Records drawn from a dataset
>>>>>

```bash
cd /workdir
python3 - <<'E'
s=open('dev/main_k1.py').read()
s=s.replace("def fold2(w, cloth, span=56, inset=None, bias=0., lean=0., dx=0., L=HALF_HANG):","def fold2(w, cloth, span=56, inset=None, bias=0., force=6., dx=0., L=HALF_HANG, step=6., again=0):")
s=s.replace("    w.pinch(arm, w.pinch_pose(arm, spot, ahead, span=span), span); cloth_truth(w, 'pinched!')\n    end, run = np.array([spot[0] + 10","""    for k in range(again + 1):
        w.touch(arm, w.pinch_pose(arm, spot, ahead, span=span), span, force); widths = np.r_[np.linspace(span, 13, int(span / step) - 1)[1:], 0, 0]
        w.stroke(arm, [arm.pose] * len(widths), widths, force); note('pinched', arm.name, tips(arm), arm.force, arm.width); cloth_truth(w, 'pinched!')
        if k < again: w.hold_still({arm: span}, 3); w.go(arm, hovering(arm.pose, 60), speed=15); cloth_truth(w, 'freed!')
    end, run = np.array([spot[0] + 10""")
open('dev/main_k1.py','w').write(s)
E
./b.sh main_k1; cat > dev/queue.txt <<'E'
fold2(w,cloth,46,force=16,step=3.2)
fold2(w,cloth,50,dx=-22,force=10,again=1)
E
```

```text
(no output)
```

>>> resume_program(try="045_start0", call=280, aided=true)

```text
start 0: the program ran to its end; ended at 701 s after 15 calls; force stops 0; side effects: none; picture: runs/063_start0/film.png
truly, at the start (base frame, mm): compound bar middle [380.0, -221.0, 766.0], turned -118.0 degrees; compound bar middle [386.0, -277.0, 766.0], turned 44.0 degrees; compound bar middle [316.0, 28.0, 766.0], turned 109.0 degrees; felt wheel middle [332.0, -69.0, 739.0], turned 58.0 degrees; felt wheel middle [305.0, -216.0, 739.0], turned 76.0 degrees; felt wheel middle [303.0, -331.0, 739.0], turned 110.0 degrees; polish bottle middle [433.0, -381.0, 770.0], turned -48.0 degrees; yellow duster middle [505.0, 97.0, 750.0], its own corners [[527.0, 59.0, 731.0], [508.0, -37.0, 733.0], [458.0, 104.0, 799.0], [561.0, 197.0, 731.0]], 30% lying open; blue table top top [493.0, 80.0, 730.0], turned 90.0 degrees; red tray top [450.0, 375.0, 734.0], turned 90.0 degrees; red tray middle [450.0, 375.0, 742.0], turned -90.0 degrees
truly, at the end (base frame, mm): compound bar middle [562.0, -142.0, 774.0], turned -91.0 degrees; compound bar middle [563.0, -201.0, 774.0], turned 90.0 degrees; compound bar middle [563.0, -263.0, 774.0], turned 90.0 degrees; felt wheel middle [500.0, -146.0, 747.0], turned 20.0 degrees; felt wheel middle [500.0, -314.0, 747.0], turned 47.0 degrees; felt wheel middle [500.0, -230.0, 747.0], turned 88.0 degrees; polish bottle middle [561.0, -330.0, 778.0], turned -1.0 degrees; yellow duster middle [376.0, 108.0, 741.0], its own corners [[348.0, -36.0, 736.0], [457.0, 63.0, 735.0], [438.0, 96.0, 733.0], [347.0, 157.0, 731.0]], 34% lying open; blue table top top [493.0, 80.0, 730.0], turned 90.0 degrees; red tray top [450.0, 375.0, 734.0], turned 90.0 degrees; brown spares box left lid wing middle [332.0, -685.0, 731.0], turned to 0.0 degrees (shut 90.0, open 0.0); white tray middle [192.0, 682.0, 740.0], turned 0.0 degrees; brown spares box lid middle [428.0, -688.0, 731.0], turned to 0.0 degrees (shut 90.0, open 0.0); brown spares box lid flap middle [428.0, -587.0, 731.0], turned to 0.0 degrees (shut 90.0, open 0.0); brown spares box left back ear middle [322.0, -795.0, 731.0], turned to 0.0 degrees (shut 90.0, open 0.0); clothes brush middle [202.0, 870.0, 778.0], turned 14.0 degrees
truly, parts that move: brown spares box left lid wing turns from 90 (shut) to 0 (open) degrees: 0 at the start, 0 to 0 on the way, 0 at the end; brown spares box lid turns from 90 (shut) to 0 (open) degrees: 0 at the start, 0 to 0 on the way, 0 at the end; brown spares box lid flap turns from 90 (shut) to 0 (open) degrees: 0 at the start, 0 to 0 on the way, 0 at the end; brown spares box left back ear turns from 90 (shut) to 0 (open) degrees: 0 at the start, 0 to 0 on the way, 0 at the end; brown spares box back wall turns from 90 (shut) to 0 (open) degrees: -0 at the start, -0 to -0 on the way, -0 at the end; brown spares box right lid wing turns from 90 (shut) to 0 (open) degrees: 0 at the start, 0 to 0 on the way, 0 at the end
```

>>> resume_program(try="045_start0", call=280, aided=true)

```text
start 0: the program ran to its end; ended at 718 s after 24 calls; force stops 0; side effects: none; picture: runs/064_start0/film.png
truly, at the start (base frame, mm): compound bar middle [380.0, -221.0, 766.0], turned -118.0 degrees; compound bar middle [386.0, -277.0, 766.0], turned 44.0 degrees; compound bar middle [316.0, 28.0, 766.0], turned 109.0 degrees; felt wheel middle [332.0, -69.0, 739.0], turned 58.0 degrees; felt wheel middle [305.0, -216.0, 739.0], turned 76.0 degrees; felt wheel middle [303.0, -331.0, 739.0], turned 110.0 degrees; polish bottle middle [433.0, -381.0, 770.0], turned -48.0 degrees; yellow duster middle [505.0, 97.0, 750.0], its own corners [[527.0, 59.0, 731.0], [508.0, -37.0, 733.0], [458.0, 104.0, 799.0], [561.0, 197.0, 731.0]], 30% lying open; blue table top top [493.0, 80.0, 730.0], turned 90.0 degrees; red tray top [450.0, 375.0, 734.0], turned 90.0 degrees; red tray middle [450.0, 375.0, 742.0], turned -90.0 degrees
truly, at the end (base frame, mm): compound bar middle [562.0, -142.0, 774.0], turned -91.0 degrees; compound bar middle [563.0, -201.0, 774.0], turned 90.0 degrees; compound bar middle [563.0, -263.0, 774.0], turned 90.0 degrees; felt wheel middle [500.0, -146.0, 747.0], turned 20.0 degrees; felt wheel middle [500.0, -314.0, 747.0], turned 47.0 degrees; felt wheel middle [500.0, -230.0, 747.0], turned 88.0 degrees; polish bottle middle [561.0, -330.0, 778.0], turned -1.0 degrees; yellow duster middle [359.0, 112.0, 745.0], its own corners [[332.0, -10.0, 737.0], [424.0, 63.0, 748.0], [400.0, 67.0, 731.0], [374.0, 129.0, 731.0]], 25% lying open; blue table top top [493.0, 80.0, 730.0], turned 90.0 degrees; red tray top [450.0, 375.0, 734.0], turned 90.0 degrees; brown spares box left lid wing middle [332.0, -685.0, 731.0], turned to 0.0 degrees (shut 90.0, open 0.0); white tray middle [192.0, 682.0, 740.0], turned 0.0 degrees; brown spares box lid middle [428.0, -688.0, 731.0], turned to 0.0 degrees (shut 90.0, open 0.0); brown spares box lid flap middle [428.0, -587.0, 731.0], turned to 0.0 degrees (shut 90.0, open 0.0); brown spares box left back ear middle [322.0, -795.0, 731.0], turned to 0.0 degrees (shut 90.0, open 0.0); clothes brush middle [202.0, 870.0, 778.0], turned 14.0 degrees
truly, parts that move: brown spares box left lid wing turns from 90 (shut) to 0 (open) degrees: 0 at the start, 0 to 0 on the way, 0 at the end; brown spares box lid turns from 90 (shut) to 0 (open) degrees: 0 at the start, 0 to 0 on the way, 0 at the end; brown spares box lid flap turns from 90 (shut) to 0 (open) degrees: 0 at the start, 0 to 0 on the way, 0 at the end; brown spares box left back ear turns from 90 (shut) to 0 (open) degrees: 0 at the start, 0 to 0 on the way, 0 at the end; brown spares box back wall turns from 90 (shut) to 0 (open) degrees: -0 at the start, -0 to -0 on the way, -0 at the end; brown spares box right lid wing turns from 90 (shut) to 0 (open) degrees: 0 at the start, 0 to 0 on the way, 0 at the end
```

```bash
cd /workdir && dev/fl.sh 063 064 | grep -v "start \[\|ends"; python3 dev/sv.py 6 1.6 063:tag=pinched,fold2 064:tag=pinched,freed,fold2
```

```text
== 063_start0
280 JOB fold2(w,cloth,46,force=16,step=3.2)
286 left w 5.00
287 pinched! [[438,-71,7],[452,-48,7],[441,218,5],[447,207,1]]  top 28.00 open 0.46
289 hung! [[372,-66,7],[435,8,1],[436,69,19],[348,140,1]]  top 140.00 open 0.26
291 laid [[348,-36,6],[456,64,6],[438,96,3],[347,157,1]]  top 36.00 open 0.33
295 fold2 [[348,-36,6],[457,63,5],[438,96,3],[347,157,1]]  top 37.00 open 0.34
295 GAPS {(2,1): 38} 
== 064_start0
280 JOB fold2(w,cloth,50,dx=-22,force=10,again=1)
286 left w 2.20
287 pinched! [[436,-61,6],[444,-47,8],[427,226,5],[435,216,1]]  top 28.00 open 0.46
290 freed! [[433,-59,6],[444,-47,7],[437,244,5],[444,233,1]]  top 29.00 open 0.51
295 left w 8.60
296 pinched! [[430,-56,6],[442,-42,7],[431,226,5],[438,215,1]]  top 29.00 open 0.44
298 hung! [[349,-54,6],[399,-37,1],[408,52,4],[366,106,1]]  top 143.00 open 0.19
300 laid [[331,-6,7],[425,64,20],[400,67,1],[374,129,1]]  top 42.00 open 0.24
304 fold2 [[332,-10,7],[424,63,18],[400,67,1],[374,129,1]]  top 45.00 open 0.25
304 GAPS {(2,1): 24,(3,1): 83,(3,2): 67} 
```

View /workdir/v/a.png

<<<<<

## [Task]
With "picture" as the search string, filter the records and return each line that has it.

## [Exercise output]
start 0: the program ran to its end; ended at 701 s after 15 calls; force stops 0; side effects: none; picture: runs/063_start0/film.png
start 0: the program ran to its end; ended at 718 s after 24 calls; force stops 0; side effects: none; picture: runs/064_start0/film.png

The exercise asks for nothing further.